Kulüpler bazında ise dernek olarak İçişleri Bakanlığı'na, bir şirket olarak Ticaret Bakanlığına ve Sermaye Piyasası kuruluna, spor kulübü olarak da Spor Bakanlığı'na olacak şekilde kıskaç altına alıyor. Türk Ceza Kanununa eklenmesi gereken kulüp yönetimlerine hapis cezası dahi yer almış teklifte. İçişleri Bakanlığı ve ildeki yerel amire ( vali?) spor kulüplerinin herhangi bir yöneticisine bir suç isnadı ile sadece kovuşturmaya alınmasında dahi, o yönetici ve tüm yönetimi görevden almaya, bundan hareketle spor kulübünü de yarışmalardan men etmeye ve dahi tescilini iptal etmeye yetkilendirilmiş bulunuyor. Siyasi amaçla kurulmuş STK’lara bile yapılamayacak şekilde, henüz yargı kararı dahi olmadan sadece kovuşturma ile bunları yapabiliyor. Spor kulübüne potansiyel suçlu örgüt gözüyle bakıyor. Spor federasyonlarından ve kulüpler birliğinden ayrı ne amaçla kurulduğu anlaşılamayan, spor bürokrasisinde de şüphe ile bakılan bir üst kuruluş tanımı var (12.madde.) Paralel federasyonlar ve konfederasyonlar tanımlanıyor. Mevcut kulüpler birliğinin mevcut federasyonların yanında bunun ne iş yapacağı belli değil. Tüzel kişiliği var. Bu üst kuruluşa dahilolan kulüpler kendi arasında her türlü imkanı ortak etme, yardımlaşmaya imkanı sağlanıyor. "Kaynak ve güçlerini birleştirmek, yardımlaşmak, tesislerini ortaklaşa kullanmaktan" bahsediyor. Bu üst kuruluşa dahil olan ve de olmayan spor kulüplerinin aynı lig içerisindeki yarışmaları açısından, kuruluş içindekiler dışındakilere göre serbest adil yarışmaya karşı avantaj sağlanıyor. Bu da şike ve teşvik için yasal bir alt yapı oluşturuyor.
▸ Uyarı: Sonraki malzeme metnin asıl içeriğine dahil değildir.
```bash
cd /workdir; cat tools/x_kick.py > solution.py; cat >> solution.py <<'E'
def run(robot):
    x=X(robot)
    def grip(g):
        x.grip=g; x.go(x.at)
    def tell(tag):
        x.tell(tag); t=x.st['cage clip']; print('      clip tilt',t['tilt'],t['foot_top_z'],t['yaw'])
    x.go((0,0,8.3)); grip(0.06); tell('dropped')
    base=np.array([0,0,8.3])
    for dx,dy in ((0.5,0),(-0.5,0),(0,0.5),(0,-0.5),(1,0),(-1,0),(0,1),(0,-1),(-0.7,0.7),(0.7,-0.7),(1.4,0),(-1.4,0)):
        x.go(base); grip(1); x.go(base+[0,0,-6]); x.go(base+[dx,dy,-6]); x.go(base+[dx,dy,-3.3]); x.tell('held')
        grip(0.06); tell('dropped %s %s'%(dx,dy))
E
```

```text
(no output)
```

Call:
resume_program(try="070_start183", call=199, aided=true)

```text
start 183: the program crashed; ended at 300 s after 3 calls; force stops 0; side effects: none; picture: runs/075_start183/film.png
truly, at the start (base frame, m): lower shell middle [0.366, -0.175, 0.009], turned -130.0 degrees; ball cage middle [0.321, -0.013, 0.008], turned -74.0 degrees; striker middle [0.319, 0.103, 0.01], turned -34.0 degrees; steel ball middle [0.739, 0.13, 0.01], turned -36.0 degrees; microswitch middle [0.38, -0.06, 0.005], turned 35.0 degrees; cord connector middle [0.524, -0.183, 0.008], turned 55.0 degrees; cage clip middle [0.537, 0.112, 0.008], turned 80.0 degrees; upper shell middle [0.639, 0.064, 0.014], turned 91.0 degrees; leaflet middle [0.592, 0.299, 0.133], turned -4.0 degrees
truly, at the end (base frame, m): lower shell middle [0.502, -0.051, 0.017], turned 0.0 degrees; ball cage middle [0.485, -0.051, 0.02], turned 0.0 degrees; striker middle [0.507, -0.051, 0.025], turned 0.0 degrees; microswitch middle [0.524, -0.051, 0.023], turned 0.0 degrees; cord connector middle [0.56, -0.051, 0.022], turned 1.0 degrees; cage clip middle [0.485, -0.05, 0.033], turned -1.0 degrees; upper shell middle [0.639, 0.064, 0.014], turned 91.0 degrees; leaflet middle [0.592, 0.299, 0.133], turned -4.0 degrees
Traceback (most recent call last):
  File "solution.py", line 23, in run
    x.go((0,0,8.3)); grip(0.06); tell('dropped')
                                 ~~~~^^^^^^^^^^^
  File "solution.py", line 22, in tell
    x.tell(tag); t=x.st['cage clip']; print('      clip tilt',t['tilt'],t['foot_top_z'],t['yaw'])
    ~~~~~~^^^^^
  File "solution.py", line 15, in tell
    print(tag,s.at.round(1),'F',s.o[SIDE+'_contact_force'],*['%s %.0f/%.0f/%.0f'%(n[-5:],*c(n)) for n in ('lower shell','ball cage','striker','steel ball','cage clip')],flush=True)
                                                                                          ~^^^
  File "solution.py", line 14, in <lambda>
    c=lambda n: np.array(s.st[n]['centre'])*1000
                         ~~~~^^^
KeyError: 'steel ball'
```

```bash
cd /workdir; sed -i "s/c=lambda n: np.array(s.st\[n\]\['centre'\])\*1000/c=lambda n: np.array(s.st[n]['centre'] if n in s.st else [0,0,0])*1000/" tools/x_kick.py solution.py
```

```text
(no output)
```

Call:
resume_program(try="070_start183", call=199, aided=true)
Bunun yanında federasyon malları devlet malı hükmünden çıkartılarak, istenmeyen adam ilan edilen federasyon başkanlarına haciz baskısı ile istifaya zorlamanın yolu açılıyor. Tek bir siyasi görüşe bağlı hale getiriliyor.
Spor dalı belirlenmesi de spor bakanına bırakıldığından, bayan spor dallarına da müdahale yolu açılıyor. Yani federasyonun hangi spor dalına bakacağına kadar müdahale yolu açılmış oluyor.
Genel kurula ait olan ibra etme yetkisi budanıyor ve ibra edilmiş olsa bile federasyon yönetimine karşı hukuki yol açılıyor.
Sadece Bakanlıkça gönderilen bütçe için mali denetim yolu, bütün işlemlere açık hale getirilip federasyonları müfettiş baskısı ile sindirme yolu açılıyor. Uydurma raporlarla federasyon başkanlarına hak mahrumiyeti cezası verilerek başkanlığı sona erdiriliyor.
Spor ceza yargısında tarafsız olmayan ve bakan ataması ile gelen Tahkim Kurulu aynen bırakılıyor. Tahkim Kurulu olunabilmesi için tarafların hakemlerinin de yargılamada bulunması gerekir. Bu yapıda bu yol kapalı olduğu gibi, spor hukuku bilgi ve deneyimi olmayan kişilerden oluşturularak, adamına göre karar verme yoluna devam ediliyor. Uluslararası Spor Tahkim Mahkemesi yapısı ile hiç ilgisi bile olmayan hazır kıta bir ceza kurulu yapısı aynen devamı isteniyor."